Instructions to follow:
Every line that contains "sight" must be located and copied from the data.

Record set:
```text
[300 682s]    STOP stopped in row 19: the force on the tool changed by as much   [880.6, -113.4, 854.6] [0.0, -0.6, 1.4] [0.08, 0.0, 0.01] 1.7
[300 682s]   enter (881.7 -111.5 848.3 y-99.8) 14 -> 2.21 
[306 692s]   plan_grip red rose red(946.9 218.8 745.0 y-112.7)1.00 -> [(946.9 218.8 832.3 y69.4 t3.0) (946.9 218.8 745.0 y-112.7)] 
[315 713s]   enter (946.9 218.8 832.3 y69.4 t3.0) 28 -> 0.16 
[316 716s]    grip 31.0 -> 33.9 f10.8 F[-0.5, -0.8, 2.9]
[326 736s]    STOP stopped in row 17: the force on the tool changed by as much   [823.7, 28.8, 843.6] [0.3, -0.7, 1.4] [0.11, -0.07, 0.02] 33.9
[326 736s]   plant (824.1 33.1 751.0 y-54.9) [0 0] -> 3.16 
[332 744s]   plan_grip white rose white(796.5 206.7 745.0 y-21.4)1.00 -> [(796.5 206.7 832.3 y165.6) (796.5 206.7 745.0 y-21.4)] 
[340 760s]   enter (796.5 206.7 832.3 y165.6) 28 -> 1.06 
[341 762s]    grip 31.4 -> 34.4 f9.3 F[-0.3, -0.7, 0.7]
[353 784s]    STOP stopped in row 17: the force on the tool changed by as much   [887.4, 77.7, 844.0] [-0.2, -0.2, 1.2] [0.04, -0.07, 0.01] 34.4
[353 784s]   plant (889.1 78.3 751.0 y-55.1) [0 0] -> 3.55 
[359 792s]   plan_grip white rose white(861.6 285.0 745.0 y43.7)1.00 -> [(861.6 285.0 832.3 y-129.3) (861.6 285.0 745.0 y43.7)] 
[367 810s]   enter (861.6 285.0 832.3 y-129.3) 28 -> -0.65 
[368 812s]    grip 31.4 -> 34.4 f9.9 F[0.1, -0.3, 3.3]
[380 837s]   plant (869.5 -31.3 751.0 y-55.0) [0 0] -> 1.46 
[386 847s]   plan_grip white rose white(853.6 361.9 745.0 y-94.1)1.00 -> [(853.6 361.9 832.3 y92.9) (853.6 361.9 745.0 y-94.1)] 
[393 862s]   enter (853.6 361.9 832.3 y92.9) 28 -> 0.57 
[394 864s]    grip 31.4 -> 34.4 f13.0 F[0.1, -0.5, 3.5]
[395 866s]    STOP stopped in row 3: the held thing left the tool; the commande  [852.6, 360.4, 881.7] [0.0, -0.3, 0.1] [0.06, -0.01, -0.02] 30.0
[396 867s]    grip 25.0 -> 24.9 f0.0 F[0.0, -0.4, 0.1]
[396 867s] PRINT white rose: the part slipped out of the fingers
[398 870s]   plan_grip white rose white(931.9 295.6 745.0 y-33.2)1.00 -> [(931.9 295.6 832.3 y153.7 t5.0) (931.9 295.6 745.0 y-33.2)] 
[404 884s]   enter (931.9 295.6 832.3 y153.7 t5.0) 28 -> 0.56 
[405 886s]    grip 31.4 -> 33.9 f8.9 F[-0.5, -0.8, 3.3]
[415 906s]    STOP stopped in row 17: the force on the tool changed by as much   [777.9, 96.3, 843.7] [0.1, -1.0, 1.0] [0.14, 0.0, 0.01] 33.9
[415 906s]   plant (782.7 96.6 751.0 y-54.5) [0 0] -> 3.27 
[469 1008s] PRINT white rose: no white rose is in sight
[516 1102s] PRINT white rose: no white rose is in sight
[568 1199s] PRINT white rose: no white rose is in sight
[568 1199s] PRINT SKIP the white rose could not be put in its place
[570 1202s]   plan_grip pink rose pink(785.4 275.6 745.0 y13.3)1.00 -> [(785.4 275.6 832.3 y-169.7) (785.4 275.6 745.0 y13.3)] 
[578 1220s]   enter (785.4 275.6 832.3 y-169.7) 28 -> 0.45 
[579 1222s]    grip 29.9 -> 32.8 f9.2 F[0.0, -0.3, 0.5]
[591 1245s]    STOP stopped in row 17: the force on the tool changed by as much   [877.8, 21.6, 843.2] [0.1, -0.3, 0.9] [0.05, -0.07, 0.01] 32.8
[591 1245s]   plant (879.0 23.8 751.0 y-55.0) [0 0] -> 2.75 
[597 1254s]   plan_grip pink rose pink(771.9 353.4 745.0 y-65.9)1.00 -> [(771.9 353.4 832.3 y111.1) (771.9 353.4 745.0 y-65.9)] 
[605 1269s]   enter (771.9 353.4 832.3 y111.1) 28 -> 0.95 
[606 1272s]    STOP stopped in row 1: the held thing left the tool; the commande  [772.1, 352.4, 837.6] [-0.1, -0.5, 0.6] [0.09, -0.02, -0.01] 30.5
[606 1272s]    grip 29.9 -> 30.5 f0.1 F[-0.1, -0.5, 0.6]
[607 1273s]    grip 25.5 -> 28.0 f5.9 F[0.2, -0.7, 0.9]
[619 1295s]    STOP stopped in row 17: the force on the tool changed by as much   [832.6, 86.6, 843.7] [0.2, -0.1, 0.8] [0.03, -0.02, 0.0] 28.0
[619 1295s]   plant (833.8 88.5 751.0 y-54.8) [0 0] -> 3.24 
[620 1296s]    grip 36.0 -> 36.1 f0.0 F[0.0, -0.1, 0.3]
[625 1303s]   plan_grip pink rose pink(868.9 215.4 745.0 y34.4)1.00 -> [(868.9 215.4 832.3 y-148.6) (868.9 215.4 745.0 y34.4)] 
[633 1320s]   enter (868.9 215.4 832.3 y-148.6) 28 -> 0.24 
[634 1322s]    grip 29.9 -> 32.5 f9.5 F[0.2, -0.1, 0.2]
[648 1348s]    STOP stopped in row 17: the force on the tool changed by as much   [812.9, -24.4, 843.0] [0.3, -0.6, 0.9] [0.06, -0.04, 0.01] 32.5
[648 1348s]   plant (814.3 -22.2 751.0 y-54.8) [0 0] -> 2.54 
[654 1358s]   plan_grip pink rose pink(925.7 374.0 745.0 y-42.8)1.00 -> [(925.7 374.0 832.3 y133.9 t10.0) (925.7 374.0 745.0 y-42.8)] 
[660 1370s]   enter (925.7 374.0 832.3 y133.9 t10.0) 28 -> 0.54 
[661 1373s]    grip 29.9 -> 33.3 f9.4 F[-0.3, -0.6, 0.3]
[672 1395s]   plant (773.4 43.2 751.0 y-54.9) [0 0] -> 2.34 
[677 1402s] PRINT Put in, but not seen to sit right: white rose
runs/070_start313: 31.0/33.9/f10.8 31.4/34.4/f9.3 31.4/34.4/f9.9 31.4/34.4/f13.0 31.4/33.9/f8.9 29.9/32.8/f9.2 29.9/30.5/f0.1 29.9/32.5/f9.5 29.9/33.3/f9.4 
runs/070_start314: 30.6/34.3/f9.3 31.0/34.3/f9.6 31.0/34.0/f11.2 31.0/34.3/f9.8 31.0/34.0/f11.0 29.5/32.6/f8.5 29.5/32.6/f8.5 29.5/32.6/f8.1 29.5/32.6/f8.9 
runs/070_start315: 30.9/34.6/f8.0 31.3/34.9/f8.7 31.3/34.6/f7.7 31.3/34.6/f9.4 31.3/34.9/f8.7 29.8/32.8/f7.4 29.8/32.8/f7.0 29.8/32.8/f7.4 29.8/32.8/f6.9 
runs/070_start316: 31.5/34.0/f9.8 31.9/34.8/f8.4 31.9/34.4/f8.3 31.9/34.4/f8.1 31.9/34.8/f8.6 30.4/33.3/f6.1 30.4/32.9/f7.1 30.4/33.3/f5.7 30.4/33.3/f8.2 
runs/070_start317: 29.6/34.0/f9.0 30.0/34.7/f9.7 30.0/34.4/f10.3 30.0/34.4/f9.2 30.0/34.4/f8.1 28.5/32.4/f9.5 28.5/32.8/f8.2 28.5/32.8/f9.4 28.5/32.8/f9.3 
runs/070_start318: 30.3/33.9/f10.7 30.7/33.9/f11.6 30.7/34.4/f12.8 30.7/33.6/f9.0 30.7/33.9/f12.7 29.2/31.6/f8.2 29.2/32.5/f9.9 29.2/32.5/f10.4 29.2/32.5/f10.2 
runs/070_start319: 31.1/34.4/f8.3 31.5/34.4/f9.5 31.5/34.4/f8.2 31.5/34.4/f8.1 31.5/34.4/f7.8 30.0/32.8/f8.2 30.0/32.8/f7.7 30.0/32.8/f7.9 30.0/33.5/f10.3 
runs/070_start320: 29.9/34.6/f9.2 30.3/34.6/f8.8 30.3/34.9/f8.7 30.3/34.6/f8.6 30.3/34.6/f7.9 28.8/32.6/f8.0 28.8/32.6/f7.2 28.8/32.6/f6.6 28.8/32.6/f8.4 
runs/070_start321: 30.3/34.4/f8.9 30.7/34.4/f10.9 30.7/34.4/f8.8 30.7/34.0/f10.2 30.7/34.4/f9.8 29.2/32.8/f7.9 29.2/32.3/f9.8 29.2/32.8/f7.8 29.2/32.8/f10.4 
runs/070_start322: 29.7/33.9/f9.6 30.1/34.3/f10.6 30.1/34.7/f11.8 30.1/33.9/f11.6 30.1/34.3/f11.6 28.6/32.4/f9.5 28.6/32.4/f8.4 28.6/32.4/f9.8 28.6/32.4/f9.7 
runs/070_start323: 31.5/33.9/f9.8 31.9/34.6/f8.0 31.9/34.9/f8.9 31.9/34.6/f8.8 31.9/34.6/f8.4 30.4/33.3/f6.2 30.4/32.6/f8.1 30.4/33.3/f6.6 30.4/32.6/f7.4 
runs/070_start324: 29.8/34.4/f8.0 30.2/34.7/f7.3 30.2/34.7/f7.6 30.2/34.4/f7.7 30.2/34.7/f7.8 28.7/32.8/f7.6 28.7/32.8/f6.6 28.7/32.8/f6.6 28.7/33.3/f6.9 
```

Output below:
[469 1008s] PRINT white rose: no white rose is in sight
[516 1102s] PRINT white rose: no white rose is in sight
[568 1199s] PRINT white rose: no white rose is in sight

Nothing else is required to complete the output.